/cashflow

Personal finance planing tool

Primary LanguageHaskellGNU General Public License v3.0GPL-3.0

Cashflow

Cashflow is simple command line tool personal finance application that helps medium term planing.

Installation

It has three dependencies beside standard library: time, parsec and containers, and they are all part of haskell platform, so if you have haskell platform installed, you should be good to go.

Check out source

> git clone https://github.com/StarvingMarvin/cashflow.git

Build

> cd cashflow
> ./Setup.lhs configure
> ./Setup.lhs build
> ./Setup.lhs install

Usage

At its simplest, program takes input file as parameter

> cashflow input-file

if no file given, stdin is read.

Here is full list of potions:

-s MONTH  --start-month=MONTH  Starting month for estimate. Defaults to current month.
-e MONTH  --end-month=MONTH    Ending month for estimate. Defaults to Dec
-y        --year-end           Generates seed for next year file using data from current year
-h        --help               Prints this help message

Where MONTH is in same format as in input file that is Jan to Dec

Input format

Input is a very simple, human readable file, that closely matches the way I was writing things down anyway for 'manual analysis'.

Records are line oriented and most fields are separated by 'whitespaces' which are any combination of spaces, tabs and comas. Only exception is description that is separated with column.
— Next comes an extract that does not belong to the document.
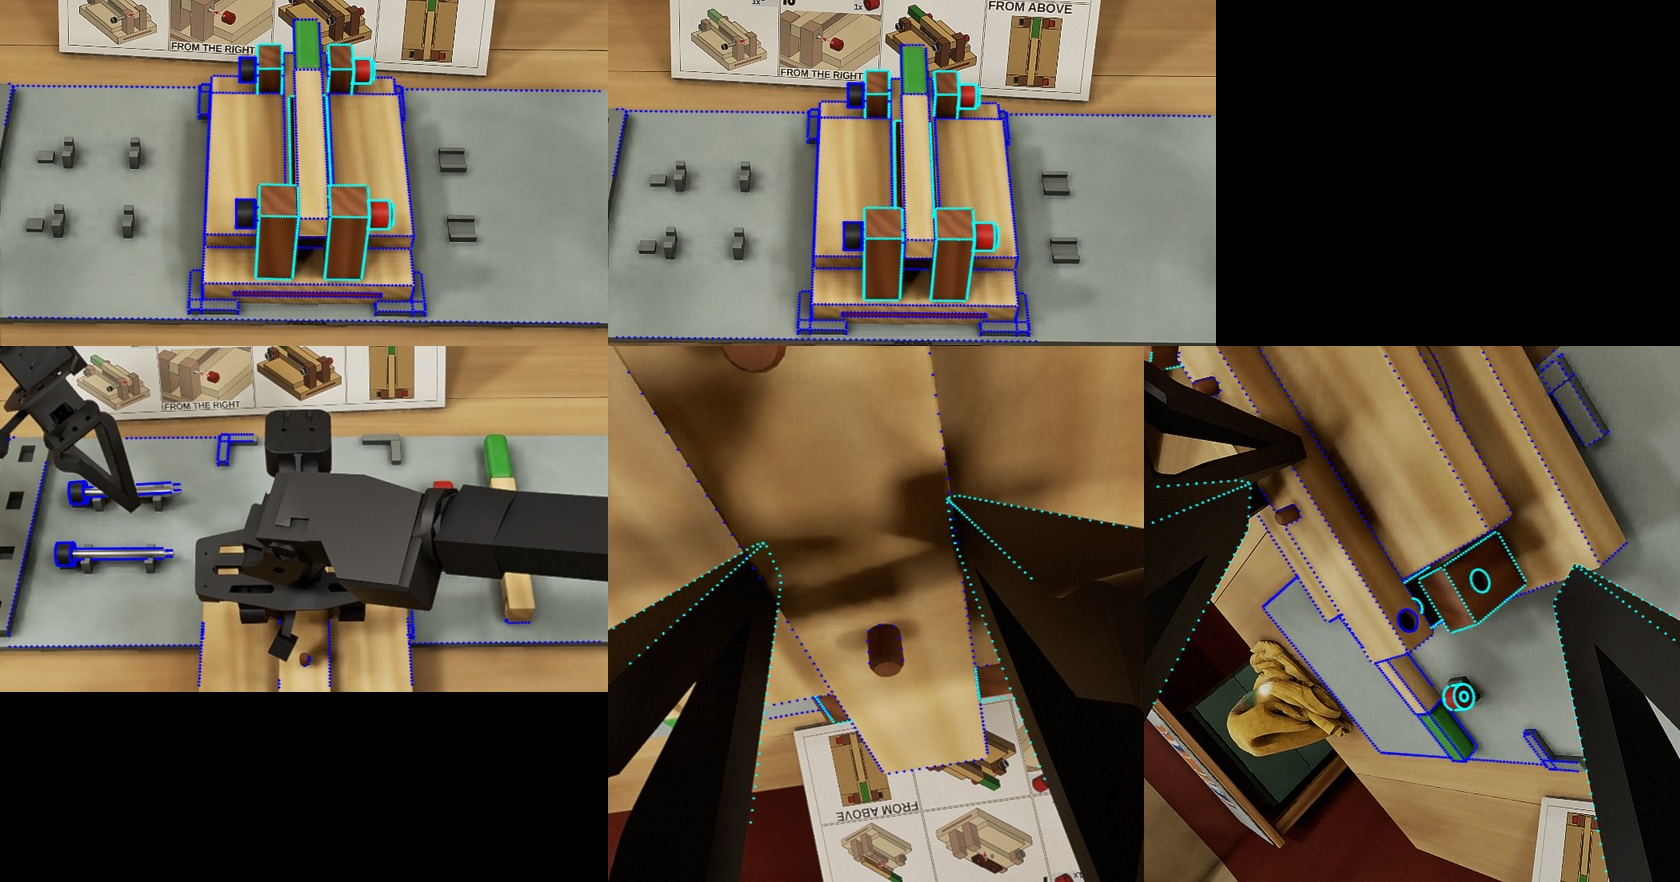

Input file is split into five sections:

Expenses

Expenses come after [expenses] heading and has a format:

description":" amount [["~"] month]

Examples:

[expenses]
# Summer vacation is planed and exact time is known
# as soon as July passes, it will not be taken in account 
# when calculating estimates
Summer vacation:	 2000 Jul
    
# Car will probably be bought some time by the end of May
# for the purpose of estimates expense is split equally from current 
# month to May. When May passes, full amount is taken as expense.
# When car is finally bought, you will either remove it from list, or
# set exact month so that it stops being taken into account.
Car:		 6000 ~May

# After some poking around the Internet, testing couple of devices etc.
# you will go out and actually by a stereo, but no exact date is known 
# or planed. For the purpose of calculation it behaves same as ~Dec.

Stereo:		 1500

Monthly expenses

description":" amount

example:

[monthly expenses]
Rent:		800

Debt

description":" amount month n-of-payments

example:

[debt]
(bank x visa)
item 1:		500 Apr 10
item 2:		700 Jun 12

(bank y master)
item 3:		300 Mar 3

Similar to monthly expense, except it has start (month) and end (month + n-of-payments). You can group by creditor as shown in example.

Income

description":" amount

Monthly income

Assets

description":" amount

Limitations

Cashflow is designed not for absolute precision, but for answering questions like 'is this kind of spending realistic?' To keep overhead at minimum, several simplifying assumptions are introduced:

  • Month is the finest time resolution available, and it is also the coarsest
  • If is recurring on period different than month, you need to sum it or average it yourself
  • All numbers and calculations are integer only
  • There is only one currency

TODO

I would like to add some sort of "transaction" feature for situations like "I plan to by something around August, but I'll by it on credit card therefore turning it into debt", or "I am putting $X monthly on my savings account"

There is also no notion of one-of income. I could probably make it by adding optional month on asset record, or something...

##FAQ

How it relates to ledger?

Ledger is an awesome tool that helps you track your finances and precisely track where your money is going. Once you figure out where do you spend money and what are you left with, Cashflow can help you do a back of a napkin sort of calculation to help you plan your future expenses.

How stable, tested, etc this software is?

This is my first Haskell project, and it's made in a week or so, draw your own conclusions.